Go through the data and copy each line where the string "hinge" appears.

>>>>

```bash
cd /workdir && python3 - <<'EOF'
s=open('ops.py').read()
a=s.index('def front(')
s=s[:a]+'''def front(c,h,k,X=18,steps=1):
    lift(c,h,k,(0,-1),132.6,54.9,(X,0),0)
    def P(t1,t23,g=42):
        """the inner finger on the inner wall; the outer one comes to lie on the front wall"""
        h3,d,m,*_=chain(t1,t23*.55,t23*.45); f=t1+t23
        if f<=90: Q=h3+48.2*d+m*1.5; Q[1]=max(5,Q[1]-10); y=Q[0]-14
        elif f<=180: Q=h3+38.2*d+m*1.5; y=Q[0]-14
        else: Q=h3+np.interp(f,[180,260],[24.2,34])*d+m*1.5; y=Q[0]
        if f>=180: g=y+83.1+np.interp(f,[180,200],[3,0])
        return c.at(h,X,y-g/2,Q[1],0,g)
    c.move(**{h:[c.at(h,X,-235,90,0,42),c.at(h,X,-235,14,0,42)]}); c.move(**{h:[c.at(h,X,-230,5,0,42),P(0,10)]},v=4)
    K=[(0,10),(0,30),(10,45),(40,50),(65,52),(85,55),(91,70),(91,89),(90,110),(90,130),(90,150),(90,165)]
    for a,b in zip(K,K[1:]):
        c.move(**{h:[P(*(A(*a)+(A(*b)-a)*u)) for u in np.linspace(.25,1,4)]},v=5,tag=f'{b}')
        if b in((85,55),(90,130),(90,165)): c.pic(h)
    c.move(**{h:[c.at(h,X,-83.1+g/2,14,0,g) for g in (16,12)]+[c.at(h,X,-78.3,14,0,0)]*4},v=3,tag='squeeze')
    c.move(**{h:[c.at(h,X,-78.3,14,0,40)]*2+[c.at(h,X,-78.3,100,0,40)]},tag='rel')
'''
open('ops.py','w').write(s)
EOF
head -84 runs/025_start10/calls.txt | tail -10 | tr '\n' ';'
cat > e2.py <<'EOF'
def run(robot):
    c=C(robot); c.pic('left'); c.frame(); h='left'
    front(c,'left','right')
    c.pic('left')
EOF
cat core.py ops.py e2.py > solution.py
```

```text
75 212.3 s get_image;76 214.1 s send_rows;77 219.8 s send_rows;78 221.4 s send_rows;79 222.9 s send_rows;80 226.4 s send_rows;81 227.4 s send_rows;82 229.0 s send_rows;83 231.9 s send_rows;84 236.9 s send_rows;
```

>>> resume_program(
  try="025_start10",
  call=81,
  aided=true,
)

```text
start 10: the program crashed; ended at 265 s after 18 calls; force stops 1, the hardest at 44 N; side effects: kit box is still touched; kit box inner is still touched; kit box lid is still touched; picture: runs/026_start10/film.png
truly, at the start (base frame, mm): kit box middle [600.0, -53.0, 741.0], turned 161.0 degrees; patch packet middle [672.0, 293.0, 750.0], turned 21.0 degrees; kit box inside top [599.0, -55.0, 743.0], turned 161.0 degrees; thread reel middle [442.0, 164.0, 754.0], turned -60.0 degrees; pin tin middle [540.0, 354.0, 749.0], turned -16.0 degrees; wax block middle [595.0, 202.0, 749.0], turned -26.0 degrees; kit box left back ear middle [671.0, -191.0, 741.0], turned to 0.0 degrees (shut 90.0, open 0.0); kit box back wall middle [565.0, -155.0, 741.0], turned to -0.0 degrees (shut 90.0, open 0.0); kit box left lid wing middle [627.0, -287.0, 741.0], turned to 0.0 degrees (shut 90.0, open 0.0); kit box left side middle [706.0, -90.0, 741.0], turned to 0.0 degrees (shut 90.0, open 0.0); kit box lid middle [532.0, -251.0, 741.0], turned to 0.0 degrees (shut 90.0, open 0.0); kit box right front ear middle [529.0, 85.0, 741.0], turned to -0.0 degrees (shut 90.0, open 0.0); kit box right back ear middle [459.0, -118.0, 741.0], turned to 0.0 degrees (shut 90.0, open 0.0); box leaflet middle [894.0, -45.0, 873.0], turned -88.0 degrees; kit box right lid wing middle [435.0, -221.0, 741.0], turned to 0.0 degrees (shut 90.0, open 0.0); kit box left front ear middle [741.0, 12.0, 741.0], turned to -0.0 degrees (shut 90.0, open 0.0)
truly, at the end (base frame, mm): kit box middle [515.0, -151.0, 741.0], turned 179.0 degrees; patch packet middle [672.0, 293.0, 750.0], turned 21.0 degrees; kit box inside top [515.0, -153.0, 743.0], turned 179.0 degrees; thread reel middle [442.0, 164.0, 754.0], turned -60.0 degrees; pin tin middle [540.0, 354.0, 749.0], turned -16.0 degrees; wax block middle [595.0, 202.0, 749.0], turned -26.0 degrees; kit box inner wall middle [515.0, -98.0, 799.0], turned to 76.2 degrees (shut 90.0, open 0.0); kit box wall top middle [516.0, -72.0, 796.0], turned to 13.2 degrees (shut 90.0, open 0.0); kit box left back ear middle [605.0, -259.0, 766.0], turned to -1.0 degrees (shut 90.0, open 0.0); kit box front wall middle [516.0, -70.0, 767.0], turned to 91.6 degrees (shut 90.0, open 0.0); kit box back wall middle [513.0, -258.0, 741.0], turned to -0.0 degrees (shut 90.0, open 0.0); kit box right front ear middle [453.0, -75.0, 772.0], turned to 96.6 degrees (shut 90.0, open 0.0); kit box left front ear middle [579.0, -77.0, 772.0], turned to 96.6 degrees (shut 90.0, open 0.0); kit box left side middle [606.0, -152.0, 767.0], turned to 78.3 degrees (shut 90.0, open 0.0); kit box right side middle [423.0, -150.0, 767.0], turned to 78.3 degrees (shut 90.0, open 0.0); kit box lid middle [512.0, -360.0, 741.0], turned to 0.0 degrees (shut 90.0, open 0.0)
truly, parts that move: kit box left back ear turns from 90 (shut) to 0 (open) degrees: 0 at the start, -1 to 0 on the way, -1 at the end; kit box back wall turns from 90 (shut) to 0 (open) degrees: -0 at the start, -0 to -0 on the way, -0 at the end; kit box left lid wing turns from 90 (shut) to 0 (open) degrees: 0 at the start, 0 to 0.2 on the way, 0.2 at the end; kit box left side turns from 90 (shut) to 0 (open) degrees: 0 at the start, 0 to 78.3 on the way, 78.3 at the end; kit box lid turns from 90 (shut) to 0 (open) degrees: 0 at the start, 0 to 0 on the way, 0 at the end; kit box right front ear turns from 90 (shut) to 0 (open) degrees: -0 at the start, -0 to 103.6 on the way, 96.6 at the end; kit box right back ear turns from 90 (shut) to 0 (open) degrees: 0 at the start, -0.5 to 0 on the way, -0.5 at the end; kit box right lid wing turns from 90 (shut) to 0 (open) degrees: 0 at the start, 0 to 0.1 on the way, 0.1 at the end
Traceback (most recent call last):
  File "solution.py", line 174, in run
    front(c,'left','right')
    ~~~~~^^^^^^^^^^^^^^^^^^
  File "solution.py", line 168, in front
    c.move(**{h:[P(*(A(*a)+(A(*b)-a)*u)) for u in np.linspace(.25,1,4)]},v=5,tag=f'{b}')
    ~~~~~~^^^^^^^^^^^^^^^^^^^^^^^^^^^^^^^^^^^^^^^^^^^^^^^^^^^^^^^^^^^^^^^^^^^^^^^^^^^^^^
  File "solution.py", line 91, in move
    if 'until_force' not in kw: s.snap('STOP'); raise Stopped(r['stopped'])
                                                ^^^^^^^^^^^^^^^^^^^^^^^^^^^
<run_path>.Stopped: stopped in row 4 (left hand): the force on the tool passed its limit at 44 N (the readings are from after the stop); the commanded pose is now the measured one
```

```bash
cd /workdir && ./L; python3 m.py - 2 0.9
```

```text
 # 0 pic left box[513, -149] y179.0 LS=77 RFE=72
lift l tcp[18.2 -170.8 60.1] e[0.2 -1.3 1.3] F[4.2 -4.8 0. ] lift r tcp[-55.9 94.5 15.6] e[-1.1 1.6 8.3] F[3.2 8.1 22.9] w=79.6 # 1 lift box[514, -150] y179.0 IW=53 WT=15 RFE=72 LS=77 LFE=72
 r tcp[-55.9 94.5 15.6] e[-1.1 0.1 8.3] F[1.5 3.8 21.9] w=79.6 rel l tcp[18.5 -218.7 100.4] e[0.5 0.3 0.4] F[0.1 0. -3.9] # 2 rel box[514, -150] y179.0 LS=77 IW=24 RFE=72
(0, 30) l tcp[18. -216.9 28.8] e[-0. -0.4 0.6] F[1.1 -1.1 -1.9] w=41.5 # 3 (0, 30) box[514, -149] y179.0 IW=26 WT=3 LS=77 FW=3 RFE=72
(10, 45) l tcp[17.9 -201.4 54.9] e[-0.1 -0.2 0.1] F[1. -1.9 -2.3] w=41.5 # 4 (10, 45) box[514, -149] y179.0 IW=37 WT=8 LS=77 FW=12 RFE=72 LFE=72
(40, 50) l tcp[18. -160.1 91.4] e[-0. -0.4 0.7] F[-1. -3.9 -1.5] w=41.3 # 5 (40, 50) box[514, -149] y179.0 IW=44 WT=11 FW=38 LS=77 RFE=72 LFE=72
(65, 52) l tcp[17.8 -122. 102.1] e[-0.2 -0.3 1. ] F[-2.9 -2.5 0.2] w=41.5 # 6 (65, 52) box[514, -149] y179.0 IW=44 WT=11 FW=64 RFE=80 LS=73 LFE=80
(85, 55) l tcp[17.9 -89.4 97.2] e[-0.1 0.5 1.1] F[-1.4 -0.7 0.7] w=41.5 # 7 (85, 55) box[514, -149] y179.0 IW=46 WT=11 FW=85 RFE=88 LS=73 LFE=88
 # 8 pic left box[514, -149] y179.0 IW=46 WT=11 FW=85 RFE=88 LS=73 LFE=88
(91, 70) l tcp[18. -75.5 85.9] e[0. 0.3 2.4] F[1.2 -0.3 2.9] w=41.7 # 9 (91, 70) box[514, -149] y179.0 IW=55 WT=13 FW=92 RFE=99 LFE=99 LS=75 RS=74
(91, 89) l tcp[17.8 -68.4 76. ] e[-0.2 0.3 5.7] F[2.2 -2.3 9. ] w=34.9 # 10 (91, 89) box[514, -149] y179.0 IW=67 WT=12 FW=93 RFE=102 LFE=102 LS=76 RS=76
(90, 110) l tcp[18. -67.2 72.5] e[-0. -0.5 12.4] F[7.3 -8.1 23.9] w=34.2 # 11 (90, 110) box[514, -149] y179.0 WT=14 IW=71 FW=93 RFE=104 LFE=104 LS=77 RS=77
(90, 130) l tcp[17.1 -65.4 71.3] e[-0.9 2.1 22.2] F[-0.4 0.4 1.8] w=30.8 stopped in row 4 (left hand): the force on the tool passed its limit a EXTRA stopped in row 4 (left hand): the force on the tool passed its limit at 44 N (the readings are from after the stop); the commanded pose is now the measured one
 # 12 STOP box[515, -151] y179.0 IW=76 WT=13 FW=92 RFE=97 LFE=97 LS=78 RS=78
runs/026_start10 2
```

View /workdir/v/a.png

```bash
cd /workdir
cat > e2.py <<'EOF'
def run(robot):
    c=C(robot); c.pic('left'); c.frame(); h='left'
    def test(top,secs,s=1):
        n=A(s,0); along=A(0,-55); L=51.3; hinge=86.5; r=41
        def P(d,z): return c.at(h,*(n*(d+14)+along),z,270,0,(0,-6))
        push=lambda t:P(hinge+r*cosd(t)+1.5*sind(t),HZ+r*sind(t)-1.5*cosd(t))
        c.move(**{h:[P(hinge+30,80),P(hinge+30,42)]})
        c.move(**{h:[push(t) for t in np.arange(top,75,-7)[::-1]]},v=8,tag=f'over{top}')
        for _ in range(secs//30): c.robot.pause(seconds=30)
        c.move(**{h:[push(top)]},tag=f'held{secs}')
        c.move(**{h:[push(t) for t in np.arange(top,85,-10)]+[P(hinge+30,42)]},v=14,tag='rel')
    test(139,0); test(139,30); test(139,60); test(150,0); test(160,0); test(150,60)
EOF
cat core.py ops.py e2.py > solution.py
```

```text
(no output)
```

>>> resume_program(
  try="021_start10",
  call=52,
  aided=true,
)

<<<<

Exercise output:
        n=A(s,0); along=A(0,-55); L=51.3; hinge=86.5; r=41
        push=lambda t:P(hinge+r*cosd(t)+1.5*sind(t),HZ+r*sind(t)-1.5*cosd(t))
        c.move(**{h:[P(hinge+30,80),P(hinge+30,42)]})
        c.move(**{h:[push(t) for t in np.arange(top,85,-10)]+[P(hinge+30,42)]},v=14,tag='rel')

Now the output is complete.